Chapter 10

Chapter Ten

Savannah

The firepit at the overlook sits in a shallow bowl of snow, stones blackened from a hundred nights of bad jokes and stories that hurt to tell anywhere else.

Pine boughs hunch under fresh powder, and the Phantom River whispers through the dark like it’s keeping score.

Someone strung cheap café lights branch to branch; they sway in the light wind, tossing puddles of gold across the drifts.

He’s already here.

Axel stands with his back to the flames, jacket unzipped, the heat painting his throat and jaw in amber.

In his hands, a shoebox—nothing special, just edges gone soft and tape that’s been peeled and stuck again too many times.

He doesn’t look at me when I crunch down the shoveled path.

He doesn’t look at anything, really. Just holds the weight like he’s always held it.

“Hey,” I say.

His eyes find mine. One syllable moves between us and sets everything humming.

“Hey,” he answers.

“What is that?” I ask, though I know.

“My insides,” he says, and it’s not a joke.

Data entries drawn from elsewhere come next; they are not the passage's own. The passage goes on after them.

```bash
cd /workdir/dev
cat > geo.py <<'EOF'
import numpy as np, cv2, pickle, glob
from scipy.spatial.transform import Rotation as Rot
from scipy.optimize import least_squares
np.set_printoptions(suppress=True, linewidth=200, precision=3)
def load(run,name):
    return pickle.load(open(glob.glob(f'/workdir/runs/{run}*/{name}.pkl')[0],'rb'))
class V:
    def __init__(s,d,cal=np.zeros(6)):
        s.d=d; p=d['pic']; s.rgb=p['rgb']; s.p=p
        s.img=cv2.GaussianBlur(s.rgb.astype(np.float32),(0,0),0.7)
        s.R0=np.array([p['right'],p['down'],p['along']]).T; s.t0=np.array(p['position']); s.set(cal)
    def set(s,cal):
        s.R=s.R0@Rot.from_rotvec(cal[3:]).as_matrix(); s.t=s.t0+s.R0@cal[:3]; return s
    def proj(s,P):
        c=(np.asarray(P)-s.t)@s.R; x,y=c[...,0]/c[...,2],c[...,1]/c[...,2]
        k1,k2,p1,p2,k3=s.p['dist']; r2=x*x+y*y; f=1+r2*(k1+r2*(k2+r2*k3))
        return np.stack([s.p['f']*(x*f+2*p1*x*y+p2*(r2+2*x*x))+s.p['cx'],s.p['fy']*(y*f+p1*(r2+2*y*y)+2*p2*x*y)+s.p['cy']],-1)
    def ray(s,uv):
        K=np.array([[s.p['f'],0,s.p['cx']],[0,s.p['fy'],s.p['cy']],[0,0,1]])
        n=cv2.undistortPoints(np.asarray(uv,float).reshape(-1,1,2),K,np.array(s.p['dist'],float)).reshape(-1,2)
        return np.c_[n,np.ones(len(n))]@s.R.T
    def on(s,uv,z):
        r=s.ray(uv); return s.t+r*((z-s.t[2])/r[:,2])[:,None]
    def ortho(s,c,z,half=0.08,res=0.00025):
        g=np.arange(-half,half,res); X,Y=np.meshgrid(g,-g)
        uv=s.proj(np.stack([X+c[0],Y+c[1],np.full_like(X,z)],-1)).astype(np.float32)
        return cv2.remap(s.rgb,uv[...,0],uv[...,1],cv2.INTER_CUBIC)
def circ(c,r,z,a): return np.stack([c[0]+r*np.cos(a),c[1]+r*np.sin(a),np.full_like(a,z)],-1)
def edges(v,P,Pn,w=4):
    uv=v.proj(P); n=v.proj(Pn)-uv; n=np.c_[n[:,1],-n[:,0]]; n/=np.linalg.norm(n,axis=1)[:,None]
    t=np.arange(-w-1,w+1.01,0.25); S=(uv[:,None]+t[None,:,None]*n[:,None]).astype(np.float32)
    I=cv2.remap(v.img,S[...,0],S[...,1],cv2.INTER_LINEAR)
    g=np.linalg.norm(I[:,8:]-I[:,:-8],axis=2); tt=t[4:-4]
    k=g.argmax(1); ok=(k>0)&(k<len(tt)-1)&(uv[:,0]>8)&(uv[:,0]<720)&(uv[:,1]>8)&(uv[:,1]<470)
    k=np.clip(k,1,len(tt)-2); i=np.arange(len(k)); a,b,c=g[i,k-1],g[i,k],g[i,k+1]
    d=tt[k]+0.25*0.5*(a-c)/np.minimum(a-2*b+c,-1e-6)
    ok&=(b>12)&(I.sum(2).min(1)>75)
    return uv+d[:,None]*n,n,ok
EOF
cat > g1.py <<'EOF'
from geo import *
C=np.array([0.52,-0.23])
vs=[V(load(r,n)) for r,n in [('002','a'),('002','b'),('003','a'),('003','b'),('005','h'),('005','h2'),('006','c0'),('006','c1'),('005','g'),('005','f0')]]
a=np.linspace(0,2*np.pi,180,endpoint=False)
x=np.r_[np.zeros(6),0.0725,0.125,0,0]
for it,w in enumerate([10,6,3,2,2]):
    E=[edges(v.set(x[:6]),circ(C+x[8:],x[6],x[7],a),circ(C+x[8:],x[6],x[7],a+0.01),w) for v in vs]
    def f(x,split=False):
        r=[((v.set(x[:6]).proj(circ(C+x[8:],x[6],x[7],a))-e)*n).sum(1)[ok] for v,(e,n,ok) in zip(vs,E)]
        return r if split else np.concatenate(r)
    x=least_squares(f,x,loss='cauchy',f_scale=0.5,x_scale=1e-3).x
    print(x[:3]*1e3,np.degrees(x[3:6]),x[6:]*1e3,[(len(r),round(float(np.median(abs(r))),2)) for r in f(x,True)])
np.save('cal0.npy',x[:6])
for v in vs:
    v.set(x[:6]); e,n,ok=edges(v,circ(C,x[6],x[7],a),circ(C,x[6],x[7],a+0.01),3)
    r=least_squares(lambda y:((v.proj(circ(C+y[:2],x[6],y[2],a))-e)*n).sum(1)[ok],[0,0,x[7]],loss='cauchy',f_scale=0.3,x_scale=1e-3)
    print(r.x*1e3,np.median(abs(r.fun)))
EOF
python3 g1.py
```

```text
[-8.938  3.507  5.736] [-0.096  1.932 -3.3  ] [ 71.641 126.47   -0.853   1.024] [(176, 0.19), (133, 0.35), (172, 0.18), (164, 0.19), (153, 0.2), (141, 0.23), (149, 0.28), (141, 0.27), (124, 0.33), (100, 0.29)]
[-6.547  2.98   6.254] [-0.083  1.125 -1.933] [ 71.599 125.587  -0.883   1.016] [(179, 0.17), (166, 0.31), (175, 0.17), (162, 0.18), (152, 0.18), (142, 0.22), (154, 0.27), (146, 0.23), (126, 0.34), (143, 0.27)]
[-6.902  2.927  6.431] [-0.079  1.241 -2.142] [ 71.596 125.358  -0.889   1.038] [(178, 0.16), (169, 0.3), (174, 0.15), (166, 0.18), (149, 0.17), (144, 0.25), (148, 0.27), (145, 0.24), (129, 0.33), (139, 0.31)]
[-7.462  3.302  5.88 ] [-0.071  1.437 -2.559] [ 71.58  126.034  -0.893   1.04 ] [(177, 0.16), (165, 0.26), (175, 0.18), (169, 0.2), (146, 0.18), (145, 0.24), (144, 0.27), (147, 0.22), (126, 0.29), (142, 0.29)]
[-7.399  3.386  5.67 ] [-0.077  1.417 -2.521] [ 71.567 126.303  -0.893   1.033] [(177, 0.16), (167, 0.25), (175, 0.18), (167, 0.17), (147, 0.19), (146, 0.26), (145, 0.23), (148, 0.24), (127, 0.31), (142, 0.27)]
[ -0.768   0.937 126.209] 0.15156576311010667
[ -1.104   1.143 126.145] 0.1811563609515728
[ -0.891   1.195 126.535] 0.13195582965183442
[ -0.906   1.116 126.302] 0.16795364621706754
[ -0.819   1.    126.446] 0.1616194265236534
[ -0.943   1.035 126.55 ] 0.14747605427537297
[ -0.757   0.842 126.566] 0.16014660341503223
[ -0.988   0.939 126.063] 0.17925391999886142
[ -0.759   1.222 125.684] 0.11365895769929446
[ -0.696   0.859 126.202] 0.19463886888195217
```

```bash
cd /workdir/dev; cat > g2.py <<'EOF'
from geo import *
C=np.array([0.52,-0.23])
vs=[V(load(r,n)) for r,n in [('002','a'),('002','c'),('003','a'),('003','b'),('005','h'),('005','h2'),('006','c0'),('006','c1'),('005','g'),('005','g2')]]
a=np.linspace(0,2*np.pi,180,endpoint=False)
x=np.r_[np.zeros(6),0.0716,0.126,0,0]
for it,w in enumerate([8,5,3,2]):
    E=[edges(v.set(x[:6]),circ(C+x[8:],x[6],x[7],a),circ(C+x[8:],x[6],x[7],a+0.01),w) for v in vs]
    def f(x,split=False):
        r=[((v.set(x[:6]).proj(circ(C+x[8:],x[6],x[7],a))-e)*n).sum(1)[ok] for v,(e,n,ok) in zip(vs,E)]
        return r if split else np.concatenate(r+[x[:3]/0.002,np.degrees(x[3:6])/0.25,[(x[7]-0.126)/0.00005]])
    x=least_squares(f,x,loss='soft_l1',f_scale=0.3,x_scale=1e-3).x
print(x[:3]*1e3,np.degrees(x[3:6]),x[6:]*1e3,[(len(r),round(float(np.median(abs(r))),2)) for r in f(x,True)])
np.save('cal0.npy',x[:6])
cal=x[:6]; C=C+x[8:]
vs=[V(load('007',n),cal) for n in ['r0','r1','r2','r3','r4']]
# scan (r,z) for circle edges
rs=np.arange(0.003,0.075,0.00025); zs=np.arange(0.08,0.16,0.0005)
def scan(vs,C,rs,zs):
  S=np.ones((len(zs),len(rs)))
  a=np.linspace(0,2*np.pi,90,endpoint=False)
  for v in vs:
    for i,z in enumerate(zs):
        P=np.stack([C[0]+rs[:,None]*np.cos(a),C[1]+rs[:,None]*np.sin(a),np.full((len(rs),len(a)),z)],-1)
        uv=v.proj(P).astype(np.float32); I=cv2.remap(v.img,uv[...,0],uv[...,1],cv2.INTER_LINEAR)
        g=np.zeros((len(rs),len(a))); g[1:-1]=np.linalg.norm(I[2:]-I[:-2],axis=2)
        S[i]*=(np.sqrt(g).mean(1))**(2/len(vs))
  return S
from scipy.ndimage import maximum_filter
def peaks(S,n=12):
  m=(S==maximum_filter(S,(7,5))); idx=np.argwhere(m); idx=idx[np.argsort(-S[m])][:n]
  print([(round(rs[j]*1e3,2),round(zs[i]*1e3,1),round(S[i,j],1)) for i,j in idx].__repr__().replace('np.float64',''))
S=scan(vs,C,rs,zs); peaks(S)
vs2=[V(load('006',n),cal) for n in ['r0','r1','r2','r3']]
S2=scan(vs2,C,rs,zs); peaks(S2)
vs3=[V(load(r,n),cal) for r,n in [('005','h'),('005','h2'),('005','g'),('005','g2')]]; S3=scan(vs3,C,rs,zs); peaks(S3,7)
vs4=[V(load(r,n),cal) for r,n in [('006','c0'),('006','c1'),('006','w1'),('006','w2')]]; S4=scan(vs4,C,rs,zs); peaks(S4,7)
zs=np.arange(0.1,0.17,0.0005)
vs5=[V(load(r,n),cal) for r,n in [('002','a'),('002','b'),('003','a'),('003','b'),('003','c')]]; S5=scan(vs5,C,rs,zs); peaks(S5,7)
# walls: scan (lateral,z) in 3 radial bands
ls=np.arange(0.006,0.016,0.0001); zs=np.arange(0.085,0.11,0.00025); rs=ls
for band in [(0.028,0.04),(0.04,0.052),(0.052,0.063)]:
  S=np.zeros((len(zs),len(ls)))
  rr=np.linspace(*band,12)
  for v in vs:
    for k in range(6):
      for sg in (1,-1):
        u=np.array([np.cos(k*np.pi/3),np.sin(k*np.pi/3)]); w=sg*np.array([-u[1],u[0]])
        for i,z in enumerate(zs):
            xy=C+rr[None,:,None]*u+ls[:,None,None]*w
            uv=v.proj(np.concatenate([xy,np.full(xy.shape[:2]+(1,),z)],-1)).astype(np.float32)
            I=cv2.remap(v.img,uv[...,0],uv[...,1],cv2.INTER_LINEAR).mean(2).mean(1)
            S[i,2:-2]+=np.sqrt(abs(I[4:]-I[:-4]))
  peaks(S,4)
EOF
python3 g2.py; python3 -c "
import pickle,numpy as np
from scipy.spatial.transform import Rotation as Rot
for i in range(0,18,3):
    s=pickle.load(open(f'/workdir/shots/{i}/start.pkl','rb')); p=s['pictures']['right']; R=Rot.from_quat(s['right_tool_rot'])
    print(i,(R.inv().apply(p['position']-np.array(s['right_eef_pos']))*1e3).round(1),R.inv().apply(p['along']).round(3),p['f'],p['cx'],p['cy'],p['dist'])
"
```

He crouches and sets the box on the log bench beside the firepit.

The flames lick and settle. My breath fogs out and is gone; his hangs heavier and takes longer to disintegrate.

He pulls off his gloves—callused knuckles, a shallow scar along his index finger I remember putting antibiotic on when we were thirteen—and he rubs his palms once on his thighs like he’s trying to wake them up.

“Sit,” he says.

The bench creaks. Heat wraps my shins; the rest of me stays winter-bright and alert. He slides the box closer to me and steps back as if it might bite.

“Axel.”

He lifts a shoulder without lifting his gaze. “They’re yours.”

The tape gives with that small, obscene sound that makes me think of unpacking at new addresses, of kitchens that don’t yet know your footsteps.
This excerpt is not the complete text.